Também há algumas síndromes de comportamento hereditário, mas para as quais não sabemos quais são os genes responsáveis. No entanto, cabe lembrar, que tudo isso é apenas uma questão de risco.

9 - Existem alimentos que aumentam o risco de câncer de mama?
Não existem dados comprovados em relação a alimentos específicos, mas, sim, à obesidade, que aumenta a incidência de câncer de mama.

Destaca que é dito que carnes gordas podem aumentar o risco, assim como o sobrepeso e a obesidade e a ingestão frequente de bebidas alcoólicas. “Assim sendo, recomenda-se uma dieta equilibrada e saudável, com a prática regular de exercícios físicos”.

10 - Existem fatores ambientais que podem aumentar o risco de se ter câncer de mama?
Sim. “Não temos certeza quanto ao trabalho noturno ou a exposição à poluição atmosférica, mas o uso de esteroides exógenos (reposição hormonal ou indução de ovulação para tratamento da esterilidade), o tabagismo e o uso de alguns plásticos colocados em micro-ondas podem causar um aumento no risco”

11 - O câncer de mama também pode atingir os homens?
O câncer de mama é uma doença rara no homem. Para cada 100 mulheres apenas 1 homem é diagnosticado com a enfermidade, geralmente em um estágio mais avançado.

A idade média de apresentação é dos 65 aos 70 anos (cerca de 10 a 15 anos mais tarde que nas mulheres).

Explica que na maioria das vezes o câncer de mama no homem apresenta-se como uma massa endurecida na região do mamilo, muitas vezes, erroneamente diagnosticada como ginecomastia.
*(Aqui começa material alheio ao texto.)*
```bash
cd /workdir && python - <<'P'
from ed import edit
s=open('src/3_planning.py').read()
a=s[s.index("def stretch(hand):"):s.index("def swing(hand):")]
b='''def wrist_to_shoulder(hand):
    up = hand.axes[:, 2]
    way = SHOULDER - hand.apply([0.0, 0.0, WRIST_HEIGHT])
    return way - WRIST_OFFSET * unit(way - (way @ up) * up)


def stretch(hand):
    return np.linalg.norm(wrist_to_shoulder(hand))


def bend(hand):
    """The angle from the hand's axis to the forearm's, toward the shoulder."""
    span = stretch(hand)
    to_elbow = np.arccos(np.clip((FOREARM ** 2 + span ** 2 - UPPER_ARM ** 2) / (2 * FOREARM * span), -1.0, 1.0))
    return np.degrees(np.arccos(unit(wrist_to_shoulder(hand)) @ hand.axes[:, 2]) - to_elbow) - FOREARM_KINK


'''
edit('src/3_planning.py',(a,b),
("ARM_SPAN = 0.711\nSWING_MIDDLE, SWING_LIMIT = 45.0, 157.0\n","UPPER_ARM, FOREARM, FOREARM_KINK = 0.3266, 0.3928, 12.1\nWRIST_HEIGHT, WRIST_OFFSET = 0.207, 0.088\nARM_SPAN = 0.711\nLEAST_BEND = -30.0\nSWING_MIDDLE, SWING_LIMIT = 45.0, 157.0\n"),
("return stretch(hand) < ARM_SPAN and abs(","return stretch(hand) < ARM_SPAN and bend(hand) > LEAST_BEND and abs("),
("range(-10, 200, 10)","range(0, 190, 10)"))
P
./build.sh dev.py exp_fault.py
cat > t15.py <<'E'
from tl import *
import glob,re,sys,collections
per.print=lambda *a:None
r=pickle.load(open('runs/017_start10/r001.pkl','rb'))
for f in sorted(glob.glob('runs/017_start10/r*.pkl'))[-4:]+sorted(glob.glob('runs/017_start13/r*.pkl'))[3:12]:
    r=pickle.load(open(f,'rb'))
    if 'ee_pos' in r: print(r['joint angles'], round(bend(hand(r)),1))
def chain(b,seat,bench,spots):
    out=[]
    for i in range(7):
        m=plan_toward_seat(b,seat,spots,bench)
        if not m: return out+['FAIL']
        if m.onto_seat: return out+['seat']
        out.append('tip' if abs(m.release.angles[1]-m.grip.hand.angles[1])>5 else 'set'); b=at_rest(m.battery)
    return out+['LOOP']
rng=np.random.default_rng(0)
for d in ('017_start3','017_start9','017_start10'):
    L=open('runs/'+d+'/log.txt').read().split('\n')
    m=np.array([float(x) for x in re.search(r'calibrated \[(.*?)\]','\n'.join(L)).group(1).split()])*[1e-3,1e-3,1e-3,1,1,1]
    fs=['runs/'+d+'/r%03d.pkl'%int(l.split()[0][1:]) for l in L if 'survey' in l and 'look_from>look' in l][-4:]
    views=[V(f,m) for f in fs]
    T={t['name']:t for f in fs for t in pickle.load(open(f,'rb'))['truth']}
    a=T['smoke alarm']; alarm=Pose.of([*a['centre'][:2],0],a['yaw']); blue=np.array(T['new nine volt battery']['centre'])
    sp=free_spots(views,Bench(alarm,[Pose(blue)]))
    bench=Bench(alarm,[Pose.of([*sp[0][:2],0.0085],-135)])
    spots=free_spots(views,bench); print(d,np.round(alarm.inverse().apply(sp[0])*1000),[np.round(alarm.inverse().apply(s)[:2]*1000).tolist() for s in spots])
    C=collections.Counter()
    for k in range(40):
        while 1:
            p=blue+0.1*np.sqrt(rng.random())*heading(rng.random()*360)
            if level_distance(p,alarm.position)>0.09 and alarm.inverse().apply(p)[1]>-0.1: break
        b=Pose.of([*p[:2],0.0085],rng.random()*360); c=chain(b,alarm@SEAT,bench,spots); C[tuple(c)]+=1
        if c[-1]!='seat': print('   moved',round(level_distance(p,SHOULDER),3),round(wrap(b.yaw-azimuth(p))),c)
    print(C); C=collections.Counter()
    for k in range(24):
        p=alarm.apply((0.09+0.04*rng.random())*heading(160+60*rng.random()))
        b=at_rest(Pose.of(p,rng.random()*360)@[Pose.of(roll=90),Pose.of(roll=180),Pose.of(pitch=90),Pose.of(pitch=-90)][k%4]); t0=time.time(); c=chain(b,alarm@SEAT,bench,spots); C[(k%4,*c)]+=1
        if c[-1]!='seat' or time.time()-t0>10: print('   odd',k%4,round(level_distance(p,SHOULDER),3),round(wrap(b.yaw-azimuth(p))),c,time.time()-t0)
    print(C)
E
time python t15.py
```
A realização de mamografia e a biópsia da lesão estão indicadas quando há suspeita da doença.


Ainda de acordo com o médico, os fatores de risco são os mesmos das mulheres, destacando-se exposição a hormônios femininos, sedentarismo, obesidade, tabagismo, etilismo e fatores genético. “Há também condições específicas do homem que favorecem o aparecimento do câncer de mama, como criptorquidia (testículos na cavidade abdominal), ginecomastia (geralmente secundária ao uso de medicamentos), doenças do fígado (cirrose, esquistossomose) e síndrome de Klinefelter (um distúrbio genético raro no qual ocorre feminilização dos caracteres sexuais masculinos)”, completa.

Agora provavelmente você já esclareceu suas principais dúvidas sobre o câncer de mama e sabe da importância de se prevenir contra esta doença. Siga um estilo de vida saudável e não deixe de se consultar frequentemente com um médico de sua confiança!